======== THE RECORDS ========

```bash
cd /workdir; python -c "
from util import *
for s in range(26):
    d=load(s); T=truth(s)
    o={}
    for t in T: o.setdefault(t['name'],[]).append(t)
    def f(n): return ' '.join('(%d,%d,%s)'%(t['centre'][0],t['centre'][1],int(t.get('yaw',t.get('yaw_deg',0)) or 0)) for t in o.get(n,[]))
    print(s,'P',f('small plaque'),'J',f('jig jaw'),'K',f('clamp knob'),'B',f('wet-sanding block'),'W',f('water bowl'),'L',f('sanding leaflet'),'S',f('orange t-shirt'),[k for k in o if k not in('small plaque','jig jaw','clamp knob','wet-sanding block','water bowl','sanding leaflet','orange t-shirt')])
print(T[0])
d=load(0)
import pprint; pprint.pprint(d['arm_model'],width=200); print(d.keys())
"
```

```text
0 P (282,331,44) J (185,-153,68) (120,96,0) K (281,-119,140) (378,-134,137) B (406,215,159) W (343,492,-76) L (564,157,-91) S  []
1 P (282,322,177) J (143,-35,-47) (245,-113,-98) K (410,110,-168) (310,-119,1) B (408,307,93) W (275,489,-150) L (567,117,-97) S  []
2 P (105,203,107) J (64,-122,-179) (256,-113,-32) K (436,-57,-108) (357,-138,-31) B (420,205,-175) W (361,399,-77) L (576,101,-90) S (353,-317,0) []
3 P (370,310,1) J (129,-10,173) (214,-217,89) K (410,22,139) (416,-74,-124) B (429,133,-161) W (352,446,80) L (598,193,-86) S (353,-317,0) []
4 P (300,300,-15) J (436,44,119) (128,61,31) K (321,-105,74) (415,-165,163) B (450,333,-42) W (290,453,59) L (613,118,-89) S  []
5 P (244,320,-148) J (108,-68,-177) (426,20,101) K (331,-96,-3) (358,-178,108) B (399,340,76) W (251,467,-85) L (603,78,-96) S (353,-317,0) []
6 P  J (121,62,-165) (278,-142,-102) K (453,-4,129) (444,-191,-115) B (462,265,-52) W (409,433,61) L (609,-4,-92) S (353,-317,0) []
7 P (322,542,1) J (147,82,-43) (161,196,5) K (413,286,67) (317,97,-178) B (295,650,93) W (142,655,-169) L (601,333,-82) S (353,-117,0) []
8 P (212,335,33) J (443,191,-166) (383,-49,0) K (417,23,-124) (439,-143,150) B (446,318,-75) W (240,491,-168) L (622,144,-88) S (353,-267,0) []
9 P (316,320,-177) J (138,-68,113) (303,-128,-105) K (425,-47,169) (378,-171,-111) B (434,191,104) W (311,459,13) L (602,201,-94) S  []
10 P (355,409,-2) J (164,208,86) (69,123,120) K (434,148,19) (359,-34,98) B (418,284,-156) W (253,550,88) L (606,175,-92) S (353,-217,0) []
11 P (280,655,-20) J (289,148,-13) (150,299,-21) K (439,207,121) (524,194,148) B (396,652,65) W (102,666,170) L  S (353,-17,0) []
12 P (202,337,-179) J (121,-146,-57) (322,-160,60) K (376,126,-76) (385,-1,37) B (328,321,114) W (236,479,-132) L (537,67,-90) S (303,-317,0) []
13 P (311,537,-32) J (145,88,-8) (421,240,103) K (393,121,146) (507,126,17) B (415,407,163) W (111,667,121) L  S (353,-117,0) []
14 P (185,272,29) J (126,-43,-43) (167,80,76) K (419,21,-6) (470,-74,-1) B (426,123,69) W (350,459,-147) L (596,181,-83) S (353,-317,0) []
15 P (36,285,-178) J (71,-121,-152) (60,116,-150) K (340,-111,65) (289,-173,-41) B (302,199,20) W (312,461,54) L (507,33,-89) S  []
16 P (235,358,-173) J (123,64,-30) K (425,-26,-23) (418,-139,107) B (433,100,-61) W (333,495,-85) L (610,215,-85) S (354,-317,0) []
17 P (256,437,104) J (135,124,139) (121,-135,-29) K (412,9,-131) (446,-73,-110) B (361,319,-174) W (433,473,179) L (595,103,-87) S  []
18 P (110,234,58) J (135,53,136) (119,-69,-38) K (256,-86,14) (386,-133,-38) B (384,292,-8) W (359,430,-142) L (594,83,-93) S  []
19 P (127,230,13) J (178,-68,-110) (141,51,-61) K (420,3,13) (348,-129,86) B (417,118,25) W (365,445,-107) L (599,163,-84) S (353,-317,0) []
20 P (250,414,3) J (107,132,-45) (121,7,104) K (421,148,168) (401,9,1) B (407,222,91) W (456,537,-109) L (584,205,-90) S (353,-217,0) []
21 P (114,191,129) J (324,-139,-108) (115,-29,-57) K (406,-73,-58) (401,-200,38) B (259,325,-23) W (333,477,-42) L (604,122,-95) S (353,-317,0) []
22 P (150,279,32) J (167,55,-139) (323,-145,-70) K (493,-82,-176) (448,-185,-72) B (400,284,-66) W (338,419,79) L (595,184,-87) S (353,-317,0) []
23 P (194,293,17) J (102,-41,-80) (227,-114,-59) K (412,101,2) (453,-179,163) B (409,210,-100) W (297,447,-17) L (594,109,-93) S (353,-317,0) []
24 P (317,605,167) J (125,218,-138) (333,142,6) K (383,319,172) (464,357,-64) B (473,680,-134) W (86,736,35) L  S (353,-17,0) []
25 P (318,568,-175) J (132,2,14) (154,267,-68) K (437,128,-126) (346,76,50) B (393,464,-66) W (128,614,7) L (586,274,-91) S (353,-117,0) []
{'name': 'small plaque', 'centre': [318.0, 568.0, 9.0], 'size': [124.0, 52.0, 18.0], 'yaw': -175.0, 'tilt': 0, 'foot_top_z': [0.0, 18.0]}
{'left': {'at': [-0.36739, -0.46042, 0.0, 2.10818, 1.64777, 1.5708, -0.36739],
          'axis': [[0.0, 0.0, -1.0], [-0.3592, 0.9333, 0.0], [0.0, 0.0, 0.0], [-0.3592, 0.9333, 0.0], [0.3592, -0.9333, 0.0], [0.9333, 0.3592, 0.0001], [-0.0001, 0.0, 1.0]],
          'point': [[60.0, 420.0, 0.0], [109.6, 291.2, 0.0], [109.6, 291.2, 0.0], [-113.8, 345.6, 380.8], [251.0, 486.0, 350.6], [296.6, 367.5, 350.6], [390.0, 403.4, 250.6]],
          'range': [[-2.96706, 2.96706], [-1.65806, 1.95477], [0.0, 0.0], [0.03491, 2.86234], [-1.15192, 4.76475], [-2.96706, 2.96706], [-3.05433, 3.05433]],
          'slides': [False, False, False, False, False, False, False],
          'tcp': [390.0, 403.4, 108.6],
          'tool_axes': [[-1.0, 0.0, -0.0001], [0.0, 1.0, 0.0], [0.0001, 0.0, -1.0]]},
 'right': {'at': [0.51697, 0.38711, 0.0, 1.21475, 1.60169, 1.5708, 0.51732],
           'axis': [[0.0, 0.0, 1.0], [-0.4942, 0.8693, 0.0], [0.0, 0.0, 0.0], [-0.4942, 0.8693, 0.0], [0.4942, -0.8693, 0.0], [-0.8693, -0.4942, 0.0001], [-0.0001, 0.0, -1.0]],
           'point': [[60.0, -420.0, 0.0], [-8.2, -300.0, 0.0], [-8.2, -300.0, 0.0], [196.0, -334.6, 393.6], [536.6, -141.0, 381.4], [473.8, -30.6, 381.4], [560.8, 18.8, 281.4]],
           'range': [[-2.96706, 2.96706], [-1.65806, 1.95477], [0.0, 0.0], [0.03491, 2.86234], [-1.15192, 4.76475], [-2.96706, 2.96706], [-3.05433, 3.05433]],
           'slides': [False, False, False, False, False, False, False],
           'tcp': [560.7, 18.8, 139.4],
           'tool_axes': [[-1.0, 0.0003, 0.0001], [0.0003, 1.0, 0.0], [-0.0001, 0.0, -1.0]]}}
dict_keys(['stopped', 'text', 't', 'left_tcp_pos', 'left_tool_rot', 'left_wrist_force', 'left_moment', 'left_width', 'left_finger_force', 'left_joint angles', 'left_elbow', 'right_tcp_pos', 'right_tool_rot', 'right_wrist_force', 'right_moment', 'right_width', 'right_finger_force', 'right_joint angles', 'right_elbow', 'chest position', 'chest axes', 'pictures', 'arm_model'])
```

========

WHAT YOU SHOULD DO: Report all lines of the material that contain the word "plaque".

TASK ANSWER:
    print(s,'P',f('small plaque'),'J',f('jig jaw'),'K',f('clamp knob'),'B',f('wet-sanding block'),'W',f('water bowl'),'L',f('sanding leaflet'),'S',f('orange t-shirt'),[k for k in o if k not in('small plaque','jig jaw','clamp knob','wet-sanding block','water bowl','sanding leaflet','orange t-shirt')])
{'name': 'small plaque', 'centre': [318.0, 568.0, 9.0], 'size': [124.0, 52.0, 18.0], 'yaw': -175.0, 'tilt': 0, 'foot_top_z': [0.0, 18.0]}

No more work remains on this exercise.